2つめは、同じ座標に置かれた2点の距離は0であり、距離が0であれば2点は同じ座標に置かれているということです。座標平面に置かれた2点 $P(1, 2)$と$Q(1, 2)$を例にしましょう。これら2点間の距離は、次のように0であることがわかります。
$$PQ=\sqrt{(1-1)^2+(2-2)^2}=0$$
この式の計算結果が0であるのは、ルートの中の各項の引き算の値がすべて0であるときだけです。そして、各項の引き算の値が0になるのは、各項の2つの数がまったく同じ値をとるときだけです。これは2点の座標がまったく同じであることを意味します。
3つめは、こちらからあちらへの距離と、あちらからこちらへの距離は同じであるということです。これはルートの中の各項が2乗されていることから明らかです。上でみた2点$O(0, 0)$と$P(1,2)$を例に式で確かめてみましょう。わざわざ式を書くまでもありませんが…
$$OP=\sqrt{(1-0)^2+(2-0)^2}=\sqrt{5}$$
$$PO=\sqrt{(0-1)^2+(0-2)^2}=\sqrt{5}$$
4つめはいわゆる三角不等式と呼ばれているものです。真っ直ぐゴールへ突き進む距離より、途中でどこかへ立ち寄る距離の方が長いという、これも単純明快なものです。上に掲げた不等式の左辺と右辺にユークリッド距離を代入してみましょう。
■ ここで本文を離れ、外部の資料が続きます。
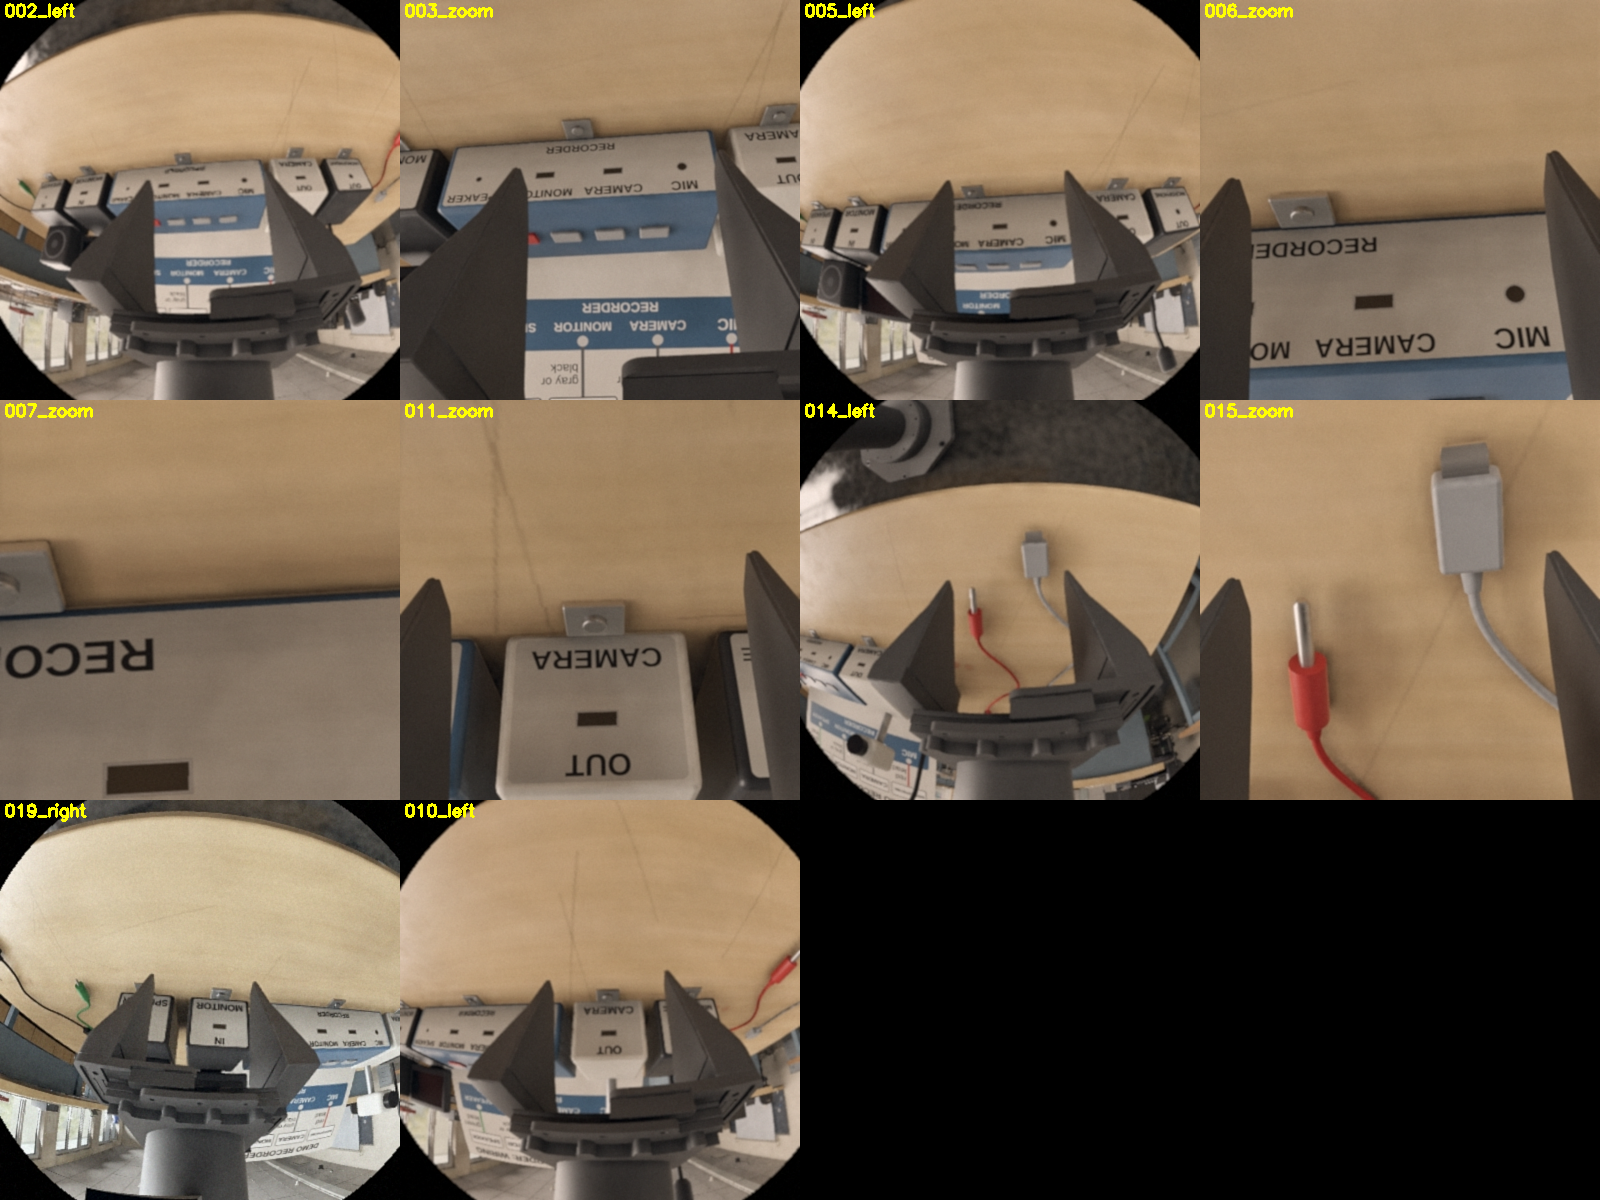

$$左辺=\sqrt{(x_1-x_3)^2} 右辺=\sqrt{(x_1-x_2)^2}+\sqrt{(x_2-x_3)^2}$$
それぞれ2乗すると
$$左辺=(x_1-x_3)^2 右辺=\left(\sqrt{(x_1-x_2)^2}+\sqrt{(x_2-x_3)^2}\right)^2$$
左辺を若干書き換えて展開すると
$$左辺=((x_1-x_2)+(x_2-x_3))^2=(x_1-x_2)^2+(x_2-x_3)^2+2(x_1-x_2)(x_2-x_3)$$
右辺を展開すると
$$右辺=(x_1-x_2)^2+(x_2-x_3)^2+2\sqrt{(x_1-x_2)^2}\sqrt{(x_2-x_3)^2}$$
左辺と右辺の違いは第3項だけです。よく見ると、左辺と右辺それぞれの第3項について、係数2を除いて2乗したものの比較はコーシー=シュワルツの不等式そのものです。すなわち
$$((x_1-x_2)(x_2-x_3))^2\leq(x_1-x_2)^2(x_2-x_3)^2$$
定義どおりに$左辺\leq 右辺$が示されました。2乗してルートをとる三平方の定理は距離空間の定義をすべて満たすことがわかりました。この測りかたをする距離空間をユークリッド空間といいます。